The Supreme Court’s 2015 decision legalizing same-sex marriage in all 50 states was undoubtedly a watershed moment in American society.  It also had some major practical implications for gay and lesbian couples, including the ability to file federal taxes using the “married” designation. 

This was good news for most couples, who will see a lower tax bill as a result. But those on the extreme ends of the income spectrum should beware: Their liability may actually go up once they tie the knot. 

The Marriage Bonus

Prior to 2013, partners in a same-sex union had to file separate 1040 forms with the IRS, designating each as single (though, if they had a dependent, one of them could qualify for “head of household” status).  But in 2013, the IRS ruled gay and lesbian couples could submit a federal joint tax return instead. Now that gay marriage is a legal nationwide, the number of couples who file returns together is only going to increase.

What effect is this going to have on their taxes? For newlyweds who make roughly the same amount of money, the difference could be minimal. Consider a couple in which both spouses earn $45,000 a year in taxable income, or $90,000 total. If they were filing single returns in 2014, their tax bills together would total $14,226. That’s almost exactly what they would have paid if they had submitted a joint return after getting hitched. 

However, couples with a bigger disparity in wages often receive a marriage “bonus” because they’re able to average out their earnings. With our progressive tax code, that’s often enough to put the bigger income-earner into a lower tax bracket.

Let’s say one spouse has $70,000 of taxable income and the other brings in $20,000. If they file as single taxpayers, they’d collectively owe $15,913 to Uncle Sam. But because they complete a joint return, they only have to pay $14,219. That’s a savings of nearly $1,700, simply because they combine their returns.

The Marriage Penalty

Unfortunately, not everyone benefits at tax time by saying “I do.” In some circumstances, married status can actually have the opposite effect: Two high-income earners who make similar salaries can sometimes get bumped into a higher tax bracket.
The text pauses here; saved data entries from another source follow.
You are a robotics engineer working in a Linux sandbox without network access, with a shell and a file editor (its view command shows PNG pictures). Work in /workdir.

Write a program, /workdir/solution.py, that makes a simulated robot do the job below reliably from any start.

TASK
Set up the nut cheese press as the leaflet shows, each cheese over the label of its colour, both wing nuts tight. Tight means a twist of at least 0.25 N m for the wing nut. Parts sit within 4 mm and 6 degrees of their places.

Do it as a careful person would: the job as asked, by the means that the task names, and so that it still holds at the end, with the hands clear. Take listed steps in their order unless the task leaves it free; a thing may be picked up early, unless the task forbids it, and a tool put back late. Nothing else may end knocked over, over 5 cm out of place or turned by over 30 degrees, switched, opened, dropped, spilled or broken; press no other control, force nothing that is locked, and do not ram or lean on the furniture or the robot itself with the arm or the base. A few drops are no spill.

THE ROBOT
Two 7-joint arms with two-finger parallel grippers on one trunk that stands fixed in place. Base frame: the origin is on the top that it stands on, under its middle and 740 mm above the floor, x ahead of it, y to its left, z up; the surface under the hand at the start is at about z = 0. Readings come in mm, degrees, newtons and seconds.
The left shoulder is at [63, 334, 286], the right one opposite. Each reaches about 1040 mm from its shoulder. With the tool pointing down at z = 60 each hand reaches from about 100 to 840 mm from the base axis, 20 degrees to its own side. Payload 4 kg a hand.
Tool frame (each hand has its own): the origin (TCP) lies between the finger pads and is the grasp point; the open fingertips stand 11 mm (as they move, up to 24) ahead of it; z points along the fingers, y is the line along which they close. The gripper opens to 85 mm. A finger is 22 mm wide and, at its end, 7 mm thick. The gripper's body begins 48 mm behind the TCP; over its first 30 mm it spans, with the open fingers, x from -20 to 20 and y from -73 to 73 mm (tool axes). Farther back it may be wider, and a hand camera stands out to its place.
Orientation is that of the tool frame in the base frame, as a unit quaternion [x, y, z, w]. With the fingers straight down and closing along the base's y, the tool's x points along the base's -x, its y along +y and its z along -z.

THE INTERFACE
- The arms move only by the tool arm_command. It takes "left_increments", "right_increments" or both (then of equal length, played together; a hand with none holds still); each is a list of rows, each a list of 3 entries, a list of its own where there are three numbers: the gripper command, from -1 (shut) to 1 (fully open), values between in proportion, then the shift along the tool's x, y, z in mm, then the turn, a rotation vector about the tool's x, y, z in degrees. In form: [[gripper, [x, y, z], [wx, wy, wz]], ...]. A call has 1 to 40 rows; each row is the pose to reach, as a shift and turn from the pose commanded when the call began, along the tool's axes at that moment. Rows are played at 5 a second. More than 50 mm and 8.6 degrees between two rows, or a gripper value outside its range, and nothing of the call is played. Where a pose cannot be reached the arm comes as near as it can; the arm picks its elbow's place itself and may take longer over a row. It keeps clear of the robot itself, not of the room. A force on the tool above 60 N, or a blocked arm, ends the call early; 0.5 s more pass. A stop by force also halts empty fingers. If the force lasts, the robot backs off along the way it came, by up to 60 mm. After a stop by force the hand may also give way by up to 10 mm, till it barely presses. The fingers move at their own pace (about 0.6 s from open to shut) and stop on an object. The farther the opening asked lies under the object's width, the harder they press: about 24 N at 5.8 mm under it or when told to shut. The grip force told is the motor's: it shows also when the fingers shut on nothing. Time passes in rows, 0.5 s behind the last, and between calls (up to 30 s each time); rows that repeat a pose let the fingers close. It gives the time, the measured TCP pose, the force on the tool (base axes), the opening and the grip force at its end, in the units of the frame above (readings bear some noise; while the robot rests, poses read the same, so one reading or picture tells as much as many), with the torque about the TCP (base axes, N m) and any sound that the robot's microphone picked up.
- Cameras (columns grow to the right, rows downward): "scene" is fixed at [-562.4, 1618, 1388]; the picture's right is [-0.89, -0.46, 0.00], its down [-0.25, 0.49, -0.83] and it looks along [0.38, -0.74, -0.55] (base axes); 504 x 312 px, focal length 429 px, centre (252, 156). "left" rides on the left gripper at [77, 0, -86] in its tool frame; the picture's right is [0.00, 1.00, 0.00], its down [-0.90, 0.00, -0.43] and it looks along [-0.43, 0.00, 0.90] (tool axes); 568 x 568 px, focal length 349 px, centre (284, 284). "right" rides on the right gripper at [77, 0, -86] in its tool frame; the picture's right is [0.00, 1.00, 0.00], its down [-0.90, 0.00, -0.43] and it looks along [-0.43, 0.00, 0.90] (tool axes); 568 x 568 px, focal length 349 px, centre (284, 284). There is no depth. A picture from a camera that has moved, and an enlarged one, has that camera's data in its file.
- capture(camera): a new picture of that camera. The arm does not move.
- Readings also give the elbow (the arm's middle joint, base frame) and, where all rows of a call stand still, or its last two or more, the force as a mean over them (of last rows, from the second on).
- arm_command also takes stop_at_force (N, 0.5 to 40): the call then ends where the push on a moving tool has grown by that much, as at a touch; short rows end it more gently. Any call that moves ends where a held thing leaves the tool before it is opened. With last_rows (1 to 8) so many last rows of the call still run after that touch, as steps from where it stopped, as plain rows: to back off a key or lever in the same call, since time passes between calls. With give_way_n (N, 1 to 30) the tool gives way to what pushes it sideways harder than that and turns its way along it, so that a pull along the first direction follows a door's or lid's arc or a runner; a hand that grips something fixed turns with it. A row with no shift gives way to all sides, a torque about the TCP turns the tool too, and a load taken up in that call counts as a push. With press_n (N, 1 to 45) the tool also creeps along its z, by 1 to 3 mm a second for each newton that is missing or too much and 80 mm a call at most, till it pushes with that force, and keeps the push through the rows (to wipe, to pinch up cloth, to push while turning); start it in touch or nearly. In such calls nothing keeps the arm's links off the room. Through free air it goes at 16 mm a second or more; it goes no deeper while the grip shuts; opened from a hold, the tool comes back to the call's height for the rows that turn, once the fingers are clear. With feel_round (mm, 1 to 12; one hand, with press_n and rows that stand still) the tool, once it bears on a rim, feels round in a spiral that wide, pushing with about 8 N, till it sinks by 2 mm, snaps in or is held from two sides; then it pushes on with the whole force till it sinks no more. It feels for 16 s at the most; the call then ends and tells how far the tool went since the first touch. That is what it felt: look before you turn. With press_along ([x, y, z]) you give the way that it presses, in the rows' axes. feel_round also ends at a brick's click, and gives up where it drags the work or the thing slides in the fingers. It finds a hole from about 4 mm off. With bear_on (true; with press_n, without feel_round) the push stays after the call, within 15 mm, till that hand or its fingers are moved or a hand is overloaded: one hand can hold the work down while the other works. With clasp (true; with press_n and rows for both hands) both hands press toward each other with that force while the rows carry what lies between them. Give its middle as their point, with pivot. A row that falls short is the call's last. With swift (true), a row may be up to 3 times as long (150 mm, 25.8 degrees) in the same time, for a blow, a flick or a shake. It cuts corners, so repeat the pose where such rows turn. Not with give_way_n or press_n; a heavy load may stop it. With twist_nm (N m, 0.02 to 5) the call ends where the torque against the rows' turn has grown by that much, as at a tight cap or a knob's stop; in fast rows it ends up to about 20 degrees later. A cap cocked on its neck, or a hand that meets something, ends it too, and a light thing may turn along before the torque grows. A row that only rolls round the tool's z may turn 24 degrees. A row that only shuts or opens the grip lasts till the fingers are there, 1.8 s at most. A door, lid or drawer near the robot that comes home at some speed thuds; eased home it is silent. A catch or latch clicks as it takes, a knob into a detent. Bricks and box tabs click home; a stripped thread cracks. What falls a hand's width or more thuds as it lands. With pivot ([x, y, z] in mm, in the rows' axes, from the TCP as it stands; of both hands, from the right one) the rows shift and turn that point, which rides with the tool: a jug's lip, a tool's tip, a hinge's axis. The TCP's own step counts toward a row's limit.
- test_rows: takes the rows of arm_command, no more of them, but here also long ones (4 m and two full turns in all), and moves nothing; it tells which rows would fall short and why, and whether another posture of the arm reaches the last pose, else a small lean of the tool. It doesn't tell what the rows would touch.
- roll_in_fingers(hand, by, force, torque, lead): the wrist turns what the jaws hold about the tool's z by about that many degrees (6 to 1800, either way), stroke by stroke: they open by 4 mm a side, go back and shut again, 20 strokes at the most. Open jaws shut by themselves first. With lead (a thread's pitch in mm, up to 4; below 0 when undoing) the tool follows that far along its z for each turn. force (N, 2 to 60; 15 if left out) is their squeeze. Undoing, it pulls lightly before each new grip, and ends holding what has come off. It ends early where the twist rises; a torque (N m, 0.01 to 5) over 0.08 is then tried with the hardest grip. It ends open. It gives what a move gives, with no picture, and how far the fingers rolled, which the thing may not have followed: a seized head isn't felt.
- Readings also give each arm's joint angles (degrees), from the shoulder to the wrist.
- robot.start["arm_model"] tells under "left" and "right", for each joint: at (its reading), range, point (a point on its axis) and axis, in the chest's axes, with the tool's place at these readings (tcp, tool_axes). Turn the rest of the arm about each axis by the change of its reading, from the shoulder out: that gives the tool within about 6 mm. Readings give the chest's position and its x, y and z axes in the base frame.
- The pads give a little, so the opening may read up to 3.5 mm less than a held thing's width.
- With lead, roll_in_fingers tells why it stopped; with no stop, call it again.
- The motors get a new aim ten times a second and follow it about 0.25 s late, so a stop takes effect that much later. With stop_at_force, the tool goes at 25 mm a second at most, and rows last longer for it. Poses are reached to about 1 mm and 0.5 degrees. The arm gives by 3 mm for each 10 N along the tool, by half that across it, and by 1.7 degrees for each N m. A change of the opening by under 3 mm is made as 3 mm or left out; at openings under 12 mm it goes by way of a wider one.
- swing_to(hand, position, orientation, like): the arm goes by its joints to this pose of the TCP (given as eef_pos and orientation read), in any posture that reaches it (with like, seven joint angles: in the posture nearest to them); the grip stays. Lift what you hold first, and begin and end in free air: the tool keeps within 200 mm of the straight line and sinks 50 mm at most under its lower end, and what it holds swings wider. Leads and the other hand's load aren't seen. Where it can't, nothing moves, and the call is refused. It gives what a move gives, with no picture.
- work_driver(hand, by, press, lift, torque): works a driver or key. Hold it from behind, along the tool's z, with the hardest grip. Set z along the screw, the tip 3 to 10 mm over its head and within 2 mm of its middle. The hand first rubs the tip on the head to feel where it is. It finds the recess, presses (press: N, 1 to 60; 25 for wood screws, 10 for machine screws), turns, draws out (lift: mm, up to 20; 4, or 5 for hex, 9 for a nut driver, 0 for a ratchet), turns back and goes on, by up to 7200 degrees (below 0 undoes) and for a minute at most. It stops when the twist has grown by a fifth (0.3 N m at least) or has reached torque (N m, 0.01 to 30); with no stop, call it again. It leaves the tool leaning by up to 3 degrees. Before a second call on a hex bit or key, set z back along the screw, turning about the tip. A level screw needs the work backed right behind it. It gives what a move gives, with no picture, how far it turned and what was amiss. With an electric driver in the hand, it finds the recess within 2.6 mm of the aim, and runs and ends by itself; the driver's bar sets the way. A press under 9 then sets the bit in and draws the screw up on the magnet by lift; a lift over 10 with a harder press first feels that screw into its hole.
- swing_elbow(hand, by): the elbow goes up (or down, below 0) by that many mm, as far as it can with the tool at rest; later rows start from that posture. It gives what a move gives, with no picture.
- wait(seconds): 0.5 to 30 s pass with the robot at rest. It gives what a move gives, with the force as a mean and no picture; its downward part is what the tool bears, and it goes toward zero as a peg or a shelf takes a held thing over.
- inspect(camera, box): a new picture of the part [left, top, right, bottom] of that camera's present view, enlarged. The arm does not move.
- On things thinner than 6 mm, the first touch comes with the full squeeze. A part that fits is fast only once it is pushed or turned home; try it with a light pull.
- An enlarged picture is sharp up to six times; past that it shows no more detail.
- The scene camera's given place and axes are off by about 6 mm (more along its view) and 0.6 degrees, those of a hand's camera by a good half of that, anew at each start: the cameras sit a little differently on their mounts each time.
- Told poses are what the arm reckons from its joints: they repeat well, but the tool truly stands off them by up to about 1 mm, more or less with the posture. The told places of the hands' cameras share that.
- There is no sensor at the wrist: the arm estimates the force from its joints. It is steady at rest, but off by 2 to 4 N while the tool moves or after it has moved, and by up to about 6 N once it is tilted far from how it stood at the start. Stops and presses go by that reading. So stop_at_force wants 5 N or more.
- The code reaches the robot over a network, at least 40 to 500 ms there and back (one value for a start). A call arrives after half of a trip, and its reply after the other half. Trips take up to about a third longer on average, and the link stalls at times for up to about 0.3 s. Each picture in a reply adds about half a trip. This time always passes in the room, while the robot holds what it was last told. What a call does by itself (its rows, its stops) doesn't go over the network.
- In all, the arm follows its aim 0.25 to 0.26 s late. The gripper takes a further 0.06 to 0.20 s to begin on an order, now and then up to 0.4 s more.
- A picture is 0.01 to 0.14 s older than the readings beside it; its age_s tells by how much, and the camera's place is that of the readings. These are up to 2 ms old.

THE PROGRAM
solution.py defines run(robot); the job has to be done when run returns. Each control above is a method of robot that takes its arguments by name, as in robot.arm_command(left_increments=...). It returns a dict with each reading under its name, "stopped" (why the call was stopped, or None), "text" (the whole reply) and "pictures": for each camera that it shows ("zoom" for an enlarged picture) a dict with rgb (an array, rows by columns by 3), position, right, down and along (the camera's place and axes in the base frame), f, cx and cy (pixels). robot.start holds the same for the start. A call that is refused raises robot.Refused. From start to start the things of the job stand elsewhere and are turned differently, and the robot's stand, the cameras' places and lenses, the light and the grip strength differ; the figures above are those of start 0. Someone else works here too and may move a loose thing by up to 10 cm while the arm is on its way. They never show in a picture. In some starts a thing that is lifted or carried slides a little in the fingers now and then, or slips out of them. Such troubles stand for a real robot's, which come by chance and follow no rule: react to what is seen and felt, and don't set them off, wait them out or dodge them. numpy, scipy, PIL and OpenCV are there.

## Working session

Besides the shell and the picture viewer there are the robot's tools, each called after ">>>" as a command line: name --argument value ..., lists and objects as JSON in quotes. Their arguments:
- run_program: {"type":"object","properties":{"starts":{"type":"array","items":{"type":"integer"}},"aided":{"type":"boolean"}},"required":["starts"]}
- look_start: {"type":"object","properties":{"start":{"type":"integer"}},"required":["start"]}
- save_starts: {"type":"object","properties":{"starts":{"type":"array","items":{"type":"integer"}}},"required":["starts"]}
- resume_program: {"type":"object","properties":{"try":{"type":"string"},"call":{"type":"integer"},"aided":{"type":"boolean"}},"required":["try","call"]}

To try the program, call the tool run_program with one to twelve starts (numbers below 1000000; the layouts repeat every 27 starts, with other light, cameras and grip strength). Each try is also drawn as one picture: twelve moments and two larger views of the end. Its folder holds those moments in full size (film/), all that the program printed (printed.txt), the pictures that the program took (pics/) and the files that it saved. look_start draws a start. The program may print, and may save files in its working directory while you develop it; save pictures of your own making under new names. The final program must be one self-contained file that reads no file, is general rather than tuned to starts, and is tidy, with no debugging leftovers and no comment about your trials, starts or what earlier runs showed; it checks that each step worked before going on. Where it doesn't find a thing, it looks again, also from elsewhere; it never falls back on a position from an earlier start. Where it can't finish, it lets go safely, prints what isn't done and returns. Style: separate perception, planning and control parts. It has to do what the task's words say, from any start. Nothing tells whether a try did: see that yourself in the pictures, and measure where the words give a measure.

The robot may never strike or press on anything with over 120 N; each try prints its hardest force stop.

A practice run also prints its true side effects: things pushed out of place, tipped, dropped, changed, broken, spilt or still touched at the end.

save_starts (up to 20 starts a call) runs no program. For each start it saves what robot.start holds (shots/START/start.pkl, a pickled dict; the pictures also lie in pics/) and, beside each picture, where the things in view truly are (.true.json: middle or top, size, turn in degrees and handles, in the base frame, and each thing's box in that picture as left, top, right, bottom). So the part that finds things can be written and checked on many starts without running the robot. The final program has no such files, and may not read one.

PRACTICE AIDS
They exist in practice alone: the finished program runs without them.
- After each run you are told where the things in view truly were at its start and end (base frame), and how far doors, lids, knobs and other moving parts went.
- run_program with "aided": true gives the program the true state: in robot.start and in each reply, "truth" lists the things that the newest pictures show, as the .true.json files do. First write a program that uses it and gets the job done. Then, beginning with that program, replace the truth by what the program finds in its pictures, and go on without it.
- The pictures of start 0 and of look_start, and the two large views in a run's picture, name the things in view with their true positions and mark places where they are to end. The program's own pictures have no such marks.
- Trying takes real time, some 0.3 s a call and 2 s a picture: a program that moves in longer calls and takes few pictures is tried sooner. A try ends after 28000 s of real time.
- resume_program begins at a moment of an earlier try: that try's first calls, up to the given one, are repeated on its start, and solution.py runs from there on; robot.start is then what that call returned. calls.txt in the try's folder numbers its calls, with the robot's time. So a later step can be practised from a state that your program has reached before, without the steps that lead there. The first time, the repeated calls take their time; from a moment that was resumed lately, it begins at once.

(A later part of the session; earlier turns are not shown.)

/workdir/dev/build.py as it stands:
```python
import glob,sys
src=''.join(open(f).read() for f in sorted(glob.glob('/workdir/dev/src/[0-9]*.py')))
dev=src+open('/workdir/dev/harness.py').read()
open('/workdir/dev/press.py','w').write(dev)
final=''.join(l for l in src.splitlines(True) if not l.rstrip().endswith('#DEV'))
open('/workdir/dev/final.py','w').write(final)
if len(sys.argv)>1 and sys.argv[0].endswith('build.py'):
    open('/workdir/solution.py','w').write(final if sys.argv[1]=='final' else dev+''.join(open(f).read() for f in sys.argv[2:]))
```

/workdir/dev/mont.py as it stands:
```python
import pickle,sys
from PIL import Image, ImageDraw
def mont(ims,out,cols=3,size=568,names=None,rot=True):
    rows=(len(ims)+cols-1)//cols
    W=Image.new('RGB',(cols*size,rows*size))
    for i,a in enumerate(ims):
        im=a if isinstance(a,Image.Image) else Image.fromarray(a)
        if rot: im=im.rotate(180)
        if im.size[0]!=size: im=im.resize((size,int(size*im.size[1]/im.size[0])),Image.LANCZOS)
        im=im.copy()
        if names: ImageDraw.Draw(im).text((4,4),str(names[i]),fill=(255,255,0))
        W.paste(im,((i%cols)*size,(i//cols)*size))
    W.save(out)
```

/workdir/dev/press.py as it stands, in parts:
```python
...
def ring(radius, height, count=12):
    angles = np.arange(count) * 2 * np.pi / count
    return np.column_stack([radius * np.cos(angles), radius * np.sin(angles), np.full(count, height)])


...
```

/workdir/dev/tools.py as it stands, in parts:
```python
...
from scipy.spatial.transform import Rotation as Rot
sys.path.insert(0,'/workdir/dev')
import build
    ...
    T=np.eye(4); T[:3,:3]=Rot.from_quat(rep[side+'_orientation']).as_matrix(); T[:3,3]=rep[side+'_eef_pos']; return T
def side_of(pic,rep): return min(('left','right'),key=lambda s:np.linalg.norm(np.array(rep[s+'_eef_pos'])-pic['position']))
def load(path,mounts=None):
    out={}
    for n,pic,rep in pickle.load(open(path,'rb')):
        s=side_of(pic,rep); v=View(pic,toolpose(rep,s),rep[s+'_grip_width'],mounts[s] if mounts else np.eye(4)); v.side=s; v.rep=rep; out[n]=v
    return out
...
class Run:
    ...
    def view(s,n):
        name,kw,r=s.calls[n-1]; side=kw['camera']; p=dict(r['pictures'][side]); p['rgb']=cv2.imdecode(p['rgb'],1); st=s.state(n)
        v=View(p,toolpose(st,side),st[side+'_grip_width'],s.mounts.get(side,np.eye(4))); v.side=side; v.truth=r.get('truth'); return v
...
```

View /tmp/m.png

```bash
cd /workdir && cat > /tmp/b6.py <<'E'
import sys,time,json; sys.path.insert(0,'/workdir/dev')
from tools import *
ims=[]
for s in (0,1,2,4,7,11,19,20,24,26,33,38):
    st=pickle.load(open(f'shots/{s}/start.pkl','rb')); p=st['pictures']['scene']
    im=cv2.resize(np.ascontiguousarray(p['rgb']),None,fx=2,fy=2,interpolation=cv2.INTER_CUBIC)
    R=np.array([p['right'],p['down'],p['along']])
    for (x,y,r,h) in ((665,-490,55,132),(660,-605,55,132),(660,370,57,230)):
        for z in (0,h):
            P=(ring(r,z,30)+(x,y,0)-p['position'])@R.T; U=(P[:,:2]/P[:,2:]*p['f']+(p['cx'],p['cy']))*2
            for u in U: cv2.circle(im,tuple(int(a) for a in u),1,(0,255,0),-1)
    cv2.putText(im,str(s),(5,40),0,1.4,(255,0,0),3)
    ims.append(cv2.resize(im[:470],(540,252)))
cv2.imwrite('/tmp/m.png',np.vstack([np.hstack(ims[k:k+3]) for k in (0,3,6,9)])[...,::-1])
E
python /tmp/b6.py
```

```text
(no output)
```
And if their total income is large enough, wealthier couples could trigger the Medicare surtax instituted in 2013. For married couples filing jointly, that amounts to 0.9% on earnings over $250,000. 

The marriage penalty doesn’t only affect the affluent, however. Newlyweds on the opposite end of the income scale may also be penalized by the IRS. That’s because adding up both spouse’s incomes could disqualify them from the earned income tax credit (EIC), which is geared toward lower-income families. Here too, the penalty tends to occur when couples make roughly the same amount of money.

Figure 1. Most newlyweds, if anything, will receive a bonus by filing as a married taxpayer. However, some low-income and high-income couples can actually incur a marriage penalty if their incomes are similar. 

Source: The Tax Foundation

Filing Jointly

Same-sex couples, like other married taxpayers, can file in one of two ways. They can submit a return as married filing jointly or married filing separately.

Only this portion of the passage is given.